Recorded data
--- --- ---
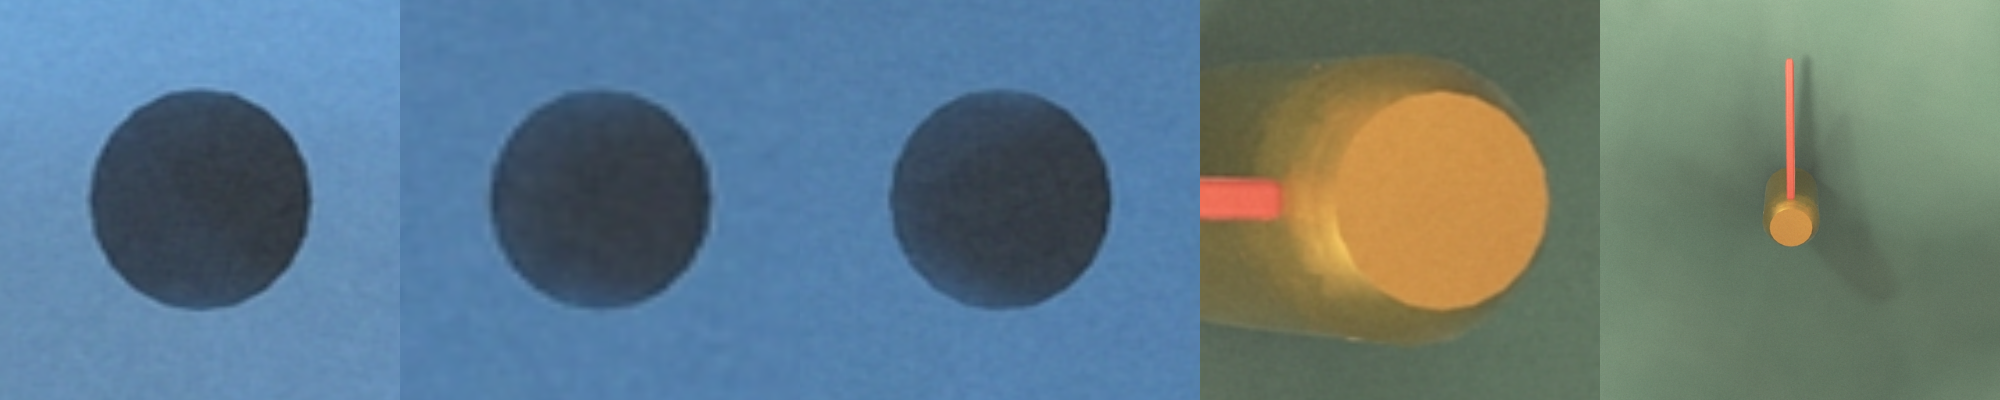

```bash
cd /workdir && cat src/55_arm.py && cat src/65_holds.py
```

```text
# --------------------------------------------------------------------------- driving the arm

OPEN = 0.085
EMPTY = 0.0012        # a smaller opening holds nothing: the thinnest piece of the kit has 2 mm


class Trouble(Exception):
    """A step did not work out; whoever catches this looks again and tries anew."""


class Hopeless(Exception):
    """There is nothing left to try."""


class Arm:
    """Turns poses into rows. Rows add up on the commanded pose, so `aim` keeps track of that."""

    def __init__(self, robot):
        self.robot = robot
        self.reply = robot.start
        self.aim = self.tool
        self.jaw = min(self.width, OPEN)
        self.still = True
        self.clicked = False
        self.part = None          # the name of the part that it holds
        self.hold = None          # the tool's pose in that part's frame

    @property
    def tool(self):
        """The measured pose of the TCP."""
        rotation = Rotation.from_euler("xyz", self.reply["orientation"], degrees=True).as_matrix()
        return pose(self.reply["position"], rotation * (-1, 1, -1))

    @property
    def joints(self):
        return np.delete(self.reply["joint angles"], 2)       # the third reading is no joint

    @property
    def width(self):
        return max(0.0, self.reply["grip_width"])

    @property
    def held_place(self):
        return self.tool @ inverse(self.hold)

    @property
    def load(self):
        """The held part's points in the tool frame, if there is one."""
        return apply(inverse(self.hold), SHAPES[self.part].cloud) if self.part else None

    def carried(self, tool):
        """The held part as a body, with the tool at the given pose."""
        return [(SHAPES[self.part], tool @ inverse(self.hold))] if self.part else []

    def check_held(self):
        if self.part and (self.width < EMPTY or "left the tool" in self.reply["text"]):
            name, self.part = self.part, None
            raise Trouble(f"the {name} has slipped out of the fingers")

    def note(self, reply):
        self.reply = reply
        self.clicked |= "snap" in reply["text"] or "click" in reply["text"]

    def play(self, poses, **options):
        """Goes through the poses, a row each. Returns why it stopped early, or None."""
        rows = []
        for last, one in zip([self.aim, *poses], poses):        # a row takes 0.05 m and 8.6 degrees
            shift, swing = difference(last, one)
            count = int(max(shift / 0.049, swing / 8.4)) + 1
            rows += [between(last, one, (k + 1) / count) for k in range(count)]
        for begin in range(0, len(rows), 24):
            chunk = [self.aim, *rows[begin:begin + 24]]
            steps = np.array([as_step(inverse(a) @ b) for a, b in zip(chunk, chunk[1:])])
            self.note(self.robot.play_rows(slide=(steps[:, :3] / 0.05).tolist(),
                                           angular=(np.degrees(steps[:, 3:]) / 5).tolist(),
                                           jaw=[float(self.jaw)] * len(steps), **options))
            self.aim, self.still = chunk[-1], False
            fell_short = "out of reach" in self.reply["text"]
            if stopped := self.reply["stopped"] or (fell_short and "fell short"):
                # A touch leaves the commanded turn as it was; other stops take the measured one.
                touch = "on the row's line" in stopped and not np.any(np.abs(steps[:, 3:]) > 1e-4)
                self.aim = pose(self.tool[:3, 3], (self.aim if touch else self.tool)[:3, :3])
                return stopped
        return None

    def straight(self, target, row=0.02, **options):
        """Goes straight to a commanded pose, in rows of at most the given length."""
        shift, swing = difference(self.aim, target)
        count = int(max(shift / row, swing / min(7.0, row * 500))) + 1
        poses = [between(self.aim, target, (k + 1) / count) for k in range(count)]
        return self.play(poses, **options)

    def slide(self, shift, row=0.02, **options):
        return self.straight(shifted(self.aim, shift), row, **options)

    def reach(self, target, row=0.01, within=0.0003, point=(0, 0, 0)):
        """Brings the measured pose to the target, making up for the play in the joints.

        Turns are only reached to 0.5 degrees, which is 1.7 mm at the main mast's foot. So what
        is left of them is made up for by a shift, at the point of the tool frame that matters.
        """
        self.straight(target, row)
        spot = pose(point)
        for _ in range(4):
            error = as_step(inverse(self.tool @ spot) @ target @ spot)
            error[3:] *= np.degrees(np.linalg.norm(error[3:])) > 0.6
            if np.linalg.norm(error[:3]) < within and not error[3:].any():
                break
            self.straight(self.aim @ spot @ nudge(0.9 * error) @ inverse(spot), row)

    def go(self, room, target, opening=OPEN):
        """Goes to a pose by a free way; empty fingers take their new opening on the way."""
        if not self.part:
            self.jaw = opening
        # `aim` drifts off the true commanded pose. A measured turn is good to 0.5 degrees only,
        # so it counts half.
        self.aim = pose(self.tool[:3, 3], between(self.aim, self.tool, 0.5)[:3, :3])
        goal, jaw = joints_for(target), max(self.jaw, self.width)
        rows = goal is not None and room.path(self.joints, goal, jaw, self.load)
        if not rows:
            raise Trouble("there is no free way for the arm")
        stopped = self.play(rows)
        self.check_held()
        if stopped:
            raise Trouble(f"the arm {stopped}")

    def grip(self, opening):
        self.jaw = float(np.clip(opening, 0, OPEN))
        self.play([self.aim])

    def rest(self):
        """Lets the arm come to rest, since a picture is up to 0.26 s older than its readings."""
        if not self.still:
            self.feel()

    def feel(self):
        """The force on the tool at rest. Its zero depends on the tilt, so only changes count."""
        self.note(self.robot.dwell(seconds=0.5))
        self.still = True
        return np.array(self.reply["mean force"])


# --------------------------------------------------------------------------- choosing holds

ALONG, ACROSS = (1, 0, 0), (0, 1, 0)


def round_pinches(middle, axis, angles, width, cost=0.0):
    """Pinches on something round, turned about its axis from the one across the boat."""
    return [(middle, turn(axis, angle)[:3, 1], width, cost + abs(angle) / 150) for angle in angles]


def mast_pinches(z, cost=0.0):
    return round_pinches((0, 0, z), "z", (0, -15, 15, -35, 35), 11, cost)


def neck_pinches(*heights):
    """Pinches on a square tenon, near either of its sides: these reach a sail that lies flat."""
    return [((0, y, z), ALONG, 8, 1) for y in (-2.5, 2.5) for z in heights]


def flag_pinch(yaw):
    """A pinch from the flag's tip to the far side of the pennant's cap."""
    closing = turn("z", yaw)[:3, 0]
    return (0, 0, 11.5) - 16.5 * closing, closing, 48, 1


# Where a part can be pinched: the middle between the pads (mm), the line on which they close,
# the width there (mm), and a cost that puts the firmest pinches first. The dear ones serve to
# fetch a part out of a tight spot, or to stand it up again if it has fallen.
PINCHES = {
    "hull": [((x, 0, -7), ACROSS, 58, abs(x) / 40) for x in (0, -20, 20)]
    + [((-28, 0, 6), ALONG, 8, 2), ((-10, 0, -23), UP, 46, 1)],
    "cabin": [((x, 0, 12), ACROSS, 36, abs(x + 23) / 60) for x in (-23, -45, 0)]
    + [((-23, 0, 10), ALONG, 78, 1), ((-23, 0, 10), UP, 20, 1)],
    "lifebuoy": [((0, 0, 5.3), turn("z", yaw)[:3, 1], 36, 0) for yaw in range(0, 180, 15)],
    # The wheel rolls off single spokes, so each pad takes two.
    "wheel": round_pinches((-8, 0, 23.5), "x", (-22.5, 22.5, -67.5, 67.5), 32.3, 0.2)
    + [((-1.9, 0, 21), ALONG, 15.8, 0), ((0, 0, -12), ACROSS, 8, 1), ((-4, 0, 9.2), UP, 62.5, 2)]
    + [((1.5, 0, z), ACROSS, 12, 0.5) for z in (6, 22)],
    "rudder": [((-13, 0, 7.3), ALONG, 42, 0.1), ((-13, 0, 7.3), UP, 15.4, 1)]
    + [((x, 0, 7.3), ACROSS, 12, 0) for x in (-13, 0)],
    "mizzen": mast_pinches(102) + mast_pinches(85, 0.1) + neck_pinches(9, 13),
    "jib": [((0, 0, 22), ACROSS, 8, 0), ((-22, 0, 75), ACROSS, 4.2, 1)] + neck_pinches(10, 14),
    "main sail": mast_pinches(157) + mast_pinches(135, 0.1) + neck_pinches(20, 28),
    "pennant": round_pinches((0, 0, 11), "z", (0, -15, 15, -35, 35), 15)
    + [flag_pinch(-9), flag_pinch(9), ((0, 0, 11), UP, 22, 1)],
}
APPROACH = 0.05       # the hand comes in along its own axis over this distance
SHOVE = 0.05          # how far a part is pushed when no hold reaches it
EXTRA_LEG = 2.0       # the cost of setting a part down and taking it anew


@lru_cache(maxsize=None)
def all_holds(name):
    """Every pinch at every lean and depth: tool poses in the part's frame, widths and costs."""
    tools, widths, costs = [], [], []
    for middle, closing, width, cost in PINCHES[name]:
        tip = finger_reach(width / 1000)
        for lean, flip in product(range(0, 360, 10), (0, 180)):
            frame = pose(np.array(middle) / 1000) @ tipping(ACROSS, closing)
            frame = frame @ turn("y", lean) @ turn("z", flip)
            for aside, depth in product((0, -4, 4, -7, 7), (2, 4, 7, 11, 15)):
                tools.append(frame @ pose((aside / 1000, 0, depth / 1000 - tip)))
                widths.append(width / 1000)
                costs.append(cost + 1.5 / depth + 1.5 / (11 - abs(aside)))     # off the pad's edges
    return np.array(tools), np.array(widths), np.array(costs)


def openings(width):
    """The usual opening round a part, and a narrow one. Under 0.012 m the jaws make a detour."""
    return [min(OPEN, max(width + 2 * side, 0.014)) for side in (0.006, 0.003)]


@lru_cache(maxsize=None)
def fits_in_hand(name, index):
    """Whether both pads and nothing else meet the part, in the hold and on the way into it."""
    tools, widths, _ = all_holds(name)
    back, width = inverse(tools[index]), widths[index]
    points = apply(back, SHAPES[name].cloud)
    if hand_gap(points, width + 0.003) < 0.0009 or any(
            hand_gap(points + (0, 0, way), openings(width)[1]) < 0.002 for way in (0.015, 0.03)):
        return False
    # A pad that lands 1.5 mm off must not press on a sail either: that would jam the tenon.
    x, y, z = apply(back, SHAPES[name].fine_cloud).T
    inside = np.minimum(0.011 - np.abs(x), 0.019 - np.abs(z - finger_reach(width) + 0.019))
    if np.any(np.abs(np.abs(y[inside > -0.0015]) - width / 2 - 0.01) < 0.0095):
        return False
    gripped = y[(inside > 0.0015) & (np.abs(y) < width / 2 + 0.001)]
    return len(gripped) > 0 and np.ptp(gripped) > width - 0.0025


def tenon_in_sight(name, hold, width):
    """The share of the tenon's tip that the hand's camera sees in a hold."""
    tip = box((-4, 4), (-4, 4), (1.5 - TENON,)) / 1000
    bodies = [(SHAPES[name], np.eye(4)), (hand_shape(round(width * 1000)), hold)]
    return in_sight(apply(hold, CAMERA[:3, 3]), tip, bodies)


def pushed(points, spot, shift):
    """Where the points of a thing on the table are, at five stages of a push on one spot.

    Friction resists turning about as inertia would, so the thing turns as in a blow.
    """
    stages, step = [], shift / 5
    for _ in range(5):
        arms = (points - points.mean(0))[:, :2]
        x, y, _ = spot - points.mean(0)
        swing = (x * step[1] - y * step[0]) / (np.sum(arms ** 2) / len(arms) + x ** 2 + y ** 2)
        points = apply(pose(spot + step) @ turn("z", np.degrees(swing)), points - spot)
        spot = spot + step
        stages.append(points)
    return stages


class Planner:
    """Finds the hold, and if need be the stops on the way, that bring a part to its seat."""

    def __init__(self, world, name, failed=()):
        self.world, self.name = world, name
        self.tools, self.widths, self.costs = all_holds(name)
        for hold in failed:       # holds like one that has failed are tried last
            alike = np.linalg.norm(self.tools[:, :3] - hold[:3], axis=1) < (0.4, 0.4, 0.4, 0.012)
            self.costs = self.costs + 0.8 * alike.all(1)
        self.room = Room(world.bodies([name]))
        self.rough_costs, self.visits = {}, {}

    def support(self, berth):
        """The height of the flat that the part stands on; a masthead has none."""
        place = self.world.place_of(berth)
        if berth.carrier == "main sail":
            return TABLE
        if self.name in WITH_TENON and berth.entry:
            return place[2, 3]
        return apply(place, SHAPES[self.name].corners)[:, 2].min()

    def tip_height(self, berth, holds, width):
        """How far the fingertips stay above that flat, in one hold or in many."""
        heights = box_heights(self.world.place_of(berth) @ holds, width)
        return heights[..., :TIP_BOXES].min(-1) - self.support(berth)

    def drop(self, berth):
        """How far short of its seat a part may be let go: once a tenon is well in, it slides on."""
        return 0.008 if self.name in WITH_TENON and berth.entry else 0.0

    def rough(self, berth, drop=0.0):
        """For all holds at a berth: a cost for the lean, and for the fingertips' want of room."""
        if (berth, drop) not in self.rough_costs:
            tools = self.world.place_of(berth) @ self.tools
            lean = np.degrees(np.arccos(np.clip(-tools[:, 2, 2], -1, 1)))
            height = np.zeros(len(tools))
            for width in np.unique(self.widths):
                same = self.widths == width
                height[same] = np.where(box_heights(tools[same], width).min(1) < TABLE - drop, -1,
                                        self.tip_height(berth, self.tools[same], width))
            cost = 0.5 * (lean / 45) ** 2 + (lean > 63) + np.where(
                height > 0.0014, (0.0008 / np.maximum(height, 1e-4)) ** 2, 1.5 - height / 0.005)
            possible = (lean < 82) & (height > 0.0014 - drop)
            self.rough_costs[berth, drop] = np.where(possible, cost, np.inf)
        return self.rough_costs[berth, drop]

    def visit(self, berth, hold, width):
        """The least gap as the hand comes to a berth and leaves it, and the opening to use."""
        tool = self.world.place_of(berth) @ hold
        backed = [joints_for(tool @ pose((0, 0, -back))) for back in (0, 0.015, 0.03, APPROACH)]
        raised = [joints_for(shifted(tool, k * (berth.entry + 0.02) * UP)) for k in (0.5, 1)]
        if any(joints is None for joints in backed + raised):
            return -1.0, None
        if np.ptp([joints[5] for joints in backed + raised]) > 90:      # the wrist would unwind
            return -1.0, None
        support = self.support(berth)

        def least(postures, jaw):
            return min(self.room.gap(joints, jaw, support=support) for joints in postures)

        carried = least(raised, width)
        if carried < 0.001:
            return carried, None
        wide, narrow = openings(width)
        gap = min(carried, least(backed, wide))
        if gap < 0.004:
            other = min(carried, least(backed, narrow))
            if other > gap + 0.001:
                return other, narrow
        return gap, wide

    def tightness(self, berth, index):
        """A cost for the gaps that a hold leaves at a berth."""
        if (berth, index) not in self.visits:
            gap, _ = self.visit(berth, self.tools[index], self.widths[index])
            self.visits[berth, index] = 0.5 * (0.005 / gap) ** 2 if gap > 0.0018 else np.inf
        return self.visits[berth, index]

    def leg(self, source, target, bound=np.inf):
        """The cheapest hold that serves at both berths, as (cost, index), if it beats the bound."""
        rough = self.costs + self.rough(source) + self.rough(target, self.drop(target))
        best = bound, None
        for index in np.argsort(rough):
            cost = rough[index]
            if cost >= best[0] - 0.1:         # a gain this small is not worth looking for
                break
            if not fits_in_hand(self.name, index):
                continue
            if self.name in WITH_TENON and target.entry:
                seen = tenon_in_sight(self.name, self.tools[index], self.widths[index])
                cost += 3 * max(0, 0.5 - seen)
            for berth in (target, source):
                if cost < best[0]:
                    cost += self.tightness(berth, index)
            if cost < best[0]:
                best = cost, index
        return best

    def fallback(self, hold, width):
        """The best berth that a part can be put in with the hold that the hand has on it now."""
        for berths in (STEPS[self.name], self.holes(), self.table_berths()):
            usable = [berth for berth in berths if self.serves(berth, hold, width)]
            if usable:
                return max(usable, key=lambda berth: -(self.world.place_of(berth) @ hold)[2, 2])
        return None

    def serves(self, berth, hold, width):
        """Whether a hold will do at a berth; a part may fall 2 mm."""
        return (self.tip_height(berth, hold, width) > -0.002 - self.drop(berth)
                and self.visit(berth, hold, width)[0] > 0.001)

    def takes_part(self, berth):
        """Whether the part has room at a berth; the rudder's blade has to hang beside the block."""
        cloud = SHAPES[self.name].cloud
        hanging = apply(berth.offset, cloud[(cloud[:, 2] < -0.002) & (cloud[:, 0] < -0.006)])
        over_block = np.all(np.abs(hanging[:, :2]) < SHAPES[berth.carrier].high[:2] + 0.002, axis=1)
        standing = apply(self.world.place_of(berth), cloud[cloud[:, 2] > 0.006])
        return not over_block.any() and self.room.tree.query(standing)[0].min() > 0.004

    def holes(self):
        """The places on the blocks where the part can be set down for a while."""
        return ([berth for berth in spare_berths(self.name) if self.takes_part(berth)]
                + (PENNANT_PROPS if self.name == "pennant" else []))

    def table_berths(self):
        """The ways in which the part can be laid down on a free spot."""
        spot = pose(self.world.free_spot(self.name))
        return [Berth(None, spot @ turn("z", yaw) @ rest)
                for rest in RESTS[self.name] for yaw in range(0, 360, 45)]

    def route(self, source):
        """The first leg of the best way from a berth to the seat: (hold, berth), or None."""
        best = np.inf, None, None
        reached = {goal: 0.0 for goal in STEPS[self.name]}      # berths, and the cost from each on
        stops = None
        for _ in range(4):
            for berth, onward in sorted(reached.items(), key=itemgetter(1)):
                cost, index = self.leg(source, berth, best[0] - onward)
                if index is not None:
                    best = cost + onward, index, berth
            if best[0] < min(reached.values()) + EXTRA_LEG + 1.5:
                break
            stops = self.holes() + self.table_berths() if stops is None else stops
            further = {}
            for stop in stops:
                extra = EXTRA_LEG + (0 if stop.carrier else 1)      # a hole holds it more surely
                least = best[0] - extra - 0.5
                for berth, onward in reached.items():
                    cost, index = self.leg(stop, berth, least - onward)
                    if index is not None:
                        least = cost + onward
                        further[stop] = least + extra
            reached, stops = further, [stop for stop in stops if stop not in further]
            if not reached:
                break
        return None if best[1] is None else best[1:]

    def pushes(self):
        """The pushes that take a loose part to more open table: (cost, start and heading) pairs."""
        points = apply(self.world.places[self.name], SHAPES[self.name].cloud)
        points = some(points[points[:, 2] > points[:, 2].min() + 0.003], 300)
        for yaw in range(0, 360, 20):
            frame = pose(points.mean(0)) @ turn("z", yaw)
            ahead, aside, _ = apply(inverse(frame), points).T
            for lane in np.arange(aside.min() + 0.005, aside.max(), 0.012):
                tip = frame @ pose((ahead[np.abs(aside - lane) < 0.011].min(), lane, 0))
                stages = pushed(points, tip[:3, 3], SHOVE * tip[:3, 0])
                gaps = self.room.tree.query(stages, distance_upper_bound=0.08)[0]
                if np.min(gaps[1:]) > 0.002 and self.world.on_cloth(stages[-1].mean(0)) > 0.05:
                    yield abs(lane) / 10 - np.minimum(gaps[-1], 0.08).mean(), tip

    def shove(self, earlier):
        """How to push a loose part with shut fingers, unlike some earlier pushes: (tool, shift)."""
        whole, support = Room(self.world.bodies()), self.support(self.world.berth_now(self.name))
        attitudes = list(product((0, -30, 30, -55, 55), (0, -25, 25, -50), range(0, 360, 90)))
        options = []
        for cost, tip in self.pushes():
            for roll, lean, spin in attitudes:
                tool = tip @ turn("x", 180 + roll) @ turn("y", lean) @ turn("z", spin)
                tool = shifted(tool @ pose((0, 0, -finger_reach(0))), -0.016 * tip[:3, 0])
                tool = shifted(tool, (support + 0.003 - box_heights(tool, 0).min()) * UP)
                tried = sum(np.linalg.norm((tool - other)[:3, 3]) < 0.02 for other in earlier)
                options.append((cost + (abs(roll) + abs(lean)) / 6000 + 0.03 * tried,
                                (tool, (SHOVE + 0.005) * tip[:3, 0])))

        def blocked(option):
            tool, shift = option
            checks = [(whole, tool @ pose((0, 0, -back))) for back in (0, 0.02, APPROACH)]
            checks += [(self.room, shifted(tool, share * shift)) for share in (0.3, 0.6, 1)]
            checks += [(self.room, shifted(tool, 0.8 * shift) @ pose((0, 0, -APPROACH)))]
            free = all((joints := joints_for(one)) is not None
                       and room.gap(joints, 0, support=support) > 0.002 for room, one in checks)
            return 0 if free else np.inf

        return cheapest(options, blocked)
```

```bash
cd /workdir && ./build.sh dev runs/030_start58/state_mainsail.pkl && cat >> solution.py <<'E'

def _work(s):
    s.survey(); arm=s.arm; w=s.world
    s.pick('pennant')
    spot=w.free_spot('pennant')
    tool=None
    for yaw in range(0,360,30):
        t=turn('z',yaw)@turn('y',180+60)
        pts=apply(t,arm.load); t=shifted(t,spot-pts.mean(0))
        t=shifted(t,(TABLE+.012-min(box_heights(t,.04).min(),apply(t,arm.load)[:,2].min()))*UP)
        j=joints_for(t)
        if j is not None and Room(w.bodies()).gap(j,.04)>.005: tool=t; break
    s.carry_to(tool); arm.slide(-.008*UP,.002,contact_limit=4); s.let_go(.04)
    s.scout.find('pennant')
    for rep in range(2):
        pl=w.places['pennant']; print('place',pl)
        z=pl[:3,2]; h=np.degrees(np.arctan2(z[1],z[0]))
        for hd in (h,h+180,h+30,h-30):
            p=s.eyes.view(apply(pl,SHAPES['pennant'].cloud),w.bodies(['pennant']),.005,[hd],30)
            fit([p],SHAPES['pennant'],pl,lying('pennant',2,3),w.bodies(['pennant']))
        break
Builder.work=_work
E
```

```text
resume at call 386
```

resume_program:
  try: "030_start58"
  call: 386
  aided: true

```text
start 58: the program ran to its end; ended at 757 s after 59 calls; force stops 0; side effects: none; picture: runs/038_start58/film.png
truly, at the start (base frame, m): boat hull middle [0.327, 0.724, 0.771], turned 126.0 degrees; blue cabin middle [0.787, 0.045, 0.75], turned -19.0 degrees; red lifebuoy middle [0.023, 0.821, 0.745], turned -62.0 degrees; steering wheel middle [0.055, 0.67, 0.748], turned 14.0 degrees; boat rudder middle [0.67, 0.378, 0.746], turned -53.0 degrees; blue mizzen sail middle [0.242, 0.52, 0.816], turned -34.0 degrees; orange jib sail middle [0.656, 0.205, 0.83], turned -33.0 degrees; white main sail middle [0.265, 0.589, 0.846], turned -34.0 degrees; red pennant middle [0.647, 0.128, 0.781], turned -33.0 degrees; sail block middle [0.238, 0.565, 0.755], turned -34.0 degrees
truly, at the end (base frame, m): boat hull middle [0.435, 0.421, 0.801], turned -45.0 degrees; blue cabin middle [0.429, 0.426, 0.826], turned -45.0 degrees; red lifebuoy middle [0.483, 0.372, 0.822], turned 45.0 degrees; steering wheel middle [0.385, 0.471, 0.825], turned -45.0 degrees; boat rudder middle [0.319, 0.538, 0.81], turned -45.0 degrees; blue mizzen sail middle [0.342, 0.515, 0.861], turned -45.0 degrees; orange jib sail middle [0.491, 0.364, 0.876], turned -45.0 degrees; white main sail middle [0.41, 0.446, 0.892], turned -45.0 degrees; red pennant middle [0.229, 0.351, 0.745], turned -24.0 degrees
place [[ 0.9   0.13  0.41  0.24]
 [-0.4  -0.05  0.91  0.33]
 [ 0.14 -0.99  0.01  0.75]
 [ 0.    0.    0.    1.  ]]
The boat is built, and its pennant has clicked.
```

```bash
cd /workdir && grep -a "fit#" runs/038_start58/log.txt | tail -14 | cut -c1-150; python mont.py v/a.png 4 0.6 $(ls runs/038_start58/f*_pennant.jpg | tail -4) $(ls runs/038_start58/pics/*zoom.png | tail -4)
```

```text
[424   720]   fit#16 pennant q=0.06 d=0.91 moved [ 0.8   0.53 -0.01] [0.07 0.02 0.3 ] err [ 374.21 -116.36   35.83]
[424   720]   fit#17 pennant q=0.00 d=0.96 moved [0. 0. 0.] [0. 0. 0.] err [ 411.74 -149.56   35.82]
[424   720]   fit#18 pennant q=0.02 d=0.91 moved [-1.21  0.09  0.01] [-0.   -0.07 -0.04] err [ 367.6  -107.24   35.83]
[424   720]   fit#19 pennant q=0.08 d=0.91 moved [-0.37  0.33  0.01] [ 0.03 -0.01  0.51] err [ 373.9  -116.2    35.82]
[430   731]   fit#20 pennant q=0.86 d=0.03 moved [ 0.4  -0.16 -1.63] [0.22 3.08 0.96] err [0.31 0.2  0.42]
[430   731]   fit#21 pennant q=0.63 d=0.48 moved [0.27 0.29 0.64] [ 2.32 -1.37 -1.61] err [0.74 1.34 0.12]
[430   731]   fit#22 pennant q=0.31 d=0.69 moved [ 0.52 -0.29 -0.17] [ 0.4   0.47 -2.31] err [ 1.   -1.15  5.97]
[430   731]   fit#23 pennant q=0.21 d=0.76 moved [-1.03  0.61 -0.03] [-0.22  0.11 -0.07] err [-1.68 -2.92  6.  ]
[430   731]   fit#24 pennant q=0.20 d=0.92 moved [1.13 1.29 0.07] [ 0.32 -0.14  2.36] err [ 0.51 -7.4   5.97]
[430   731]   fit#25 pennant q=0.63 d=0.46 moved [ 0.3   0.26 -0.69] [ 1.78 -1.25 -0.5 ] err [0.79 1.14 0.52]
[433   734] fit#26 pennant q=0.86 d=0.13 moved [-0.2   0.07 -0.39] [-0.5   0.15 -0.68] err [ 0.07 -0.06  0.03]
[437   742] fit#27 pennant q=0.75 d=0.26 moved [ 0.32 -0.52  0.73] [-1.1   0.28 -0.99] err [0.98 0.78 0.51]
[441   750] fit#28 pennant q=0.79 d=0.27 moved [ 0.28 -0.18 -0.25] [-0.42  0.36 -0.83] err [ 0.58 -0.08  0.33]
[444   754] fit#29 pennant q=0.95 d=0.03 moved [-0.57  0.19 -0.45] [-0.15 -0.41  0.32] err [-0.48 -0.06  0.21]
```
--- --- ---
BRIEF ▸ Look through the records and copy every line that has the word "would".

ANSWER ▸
    # A pad that lands 1.5 mm off must not press on a sail either: that would jam the tenon.
    Friction resists turning about as inertia would, so the thing turns as in a blow.
        if np.ptp([joints[5] for joints in backed + raised]) > 90:      # the wrist would unwind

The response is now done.